The Champion Route Foundation
>> Sarah Kayoga (Project Intern)
The Champion Route Foundation: Building a future for disabled children in Uganda
The Champion Route Foundation: Building a future for disabled children in Uganda
The Champion Route Foundation (TCR) is an organization based in Uganda. It was founded in 2017 to help families with children with neurological disorders and other disabilities to live their best lives despite the myths and superstitions, stigma and discrimination around them.
TCR’s main objective is to assist in mitigating the number of challenges disabled children face to achieve their full potential in life. Among the organization’s interventions to date is the creation of a platform where the children and their caregivers can share and express themselves without fear. TCR helps in providing tools for training and socioeconomic empowerment with the intention of improving the standards of living for these children and their families.
Director of TCR, Monic Rwaheeru, told us: “There exist so many myths and deeply held beliefs in Uganda about children living with disabilities. They are said to be the source of family blessings and wealth to their families, but because of this, they are denied medical attention and participation in school or social activities. Most of them are secluded and kept in solitary places far away from other people. This adversely affects their growth, development and general health. They are denied every basic human right”.
TCR has involved itself in raising awareness on the rights of disabled children in Uganda to curb these myths.
Some of the organization’s current short-term interventions include identifying children with disabilities, carrying out home visits to assess their needs to enable mobilization of the right resources, and holding regular community dialogues for stakeholders in raising awareness of these children’s challenges and needs. The organization also gives psychosocial support to families and caregivers, engaging and training families and care givers in acquiring business skills with the intention of supporting them to pursue independent living and economic freedom.

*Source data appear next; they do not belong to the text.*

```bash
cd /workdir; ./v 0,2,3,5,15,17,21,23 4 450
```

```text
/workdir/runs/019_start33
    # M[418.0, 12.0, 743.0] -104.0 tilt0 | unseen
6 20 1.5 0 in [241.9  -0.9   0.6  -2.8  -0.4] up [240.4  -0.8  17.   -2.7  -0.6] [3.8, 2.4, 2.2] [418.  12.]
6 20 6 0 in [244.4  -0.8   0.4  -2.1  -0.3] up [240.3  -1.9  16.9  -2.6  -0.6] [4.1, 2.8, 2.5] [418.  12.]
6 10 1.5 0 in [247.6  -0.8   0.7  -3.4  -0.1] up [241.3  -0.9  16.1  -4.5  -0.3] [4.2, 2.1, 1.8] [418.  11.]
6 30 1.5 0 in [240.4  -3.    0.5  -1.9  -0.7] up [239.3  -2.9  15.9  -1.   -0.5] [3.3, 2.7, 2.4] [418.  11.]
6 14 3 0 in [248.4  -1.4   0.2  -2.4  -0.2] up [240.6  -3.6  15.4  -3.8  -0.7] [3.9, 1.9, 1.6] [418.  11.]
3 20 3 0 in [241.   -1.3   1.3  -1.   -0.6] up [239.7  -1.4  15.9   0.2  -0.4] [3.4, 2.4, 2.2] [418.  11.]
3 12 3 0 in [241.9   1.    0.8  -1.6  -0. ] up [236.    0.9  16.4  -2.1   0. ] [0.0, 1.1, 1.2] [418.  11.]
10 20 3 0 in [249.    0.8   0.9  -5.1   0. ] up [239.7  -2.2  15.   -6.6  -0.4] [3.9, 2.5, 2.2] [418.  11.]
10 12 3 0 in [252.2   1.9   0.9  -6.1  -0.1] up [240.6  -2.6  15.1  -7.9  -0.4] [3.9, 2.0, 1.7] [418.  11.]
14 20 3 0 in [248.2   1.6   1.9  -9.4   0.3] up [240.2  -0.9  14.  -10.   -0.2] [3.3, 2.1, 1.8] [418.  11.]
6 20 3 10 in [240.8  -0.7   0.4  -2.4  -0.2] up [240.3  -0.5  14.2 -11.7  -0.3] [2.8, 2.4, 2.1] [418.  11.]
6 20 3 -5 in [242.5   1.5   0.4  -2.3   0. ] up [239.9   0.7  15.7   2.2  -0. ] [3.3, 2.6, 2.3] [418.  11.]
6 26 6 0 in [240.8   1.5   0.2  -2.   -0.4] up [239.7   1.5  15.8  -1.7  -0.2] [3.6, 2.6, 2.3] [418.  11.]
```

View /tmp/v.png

In the longer term,TCR seeks to involve community health centres in pre-conception care through providing folic acid supplements, to build an inclusive kindergarten to take care of early childhood educational needs for disabled children while preparing them for mainstream schooling, and to take care of their sexual reproductive health. They also plan to develop a skills centre that will focus on improving and developing the children’s talents and gifts, to include art and craft for their caregivers as a way to improve their financial capacity, and to mobilize for assistive devices to enable them to move and thrive.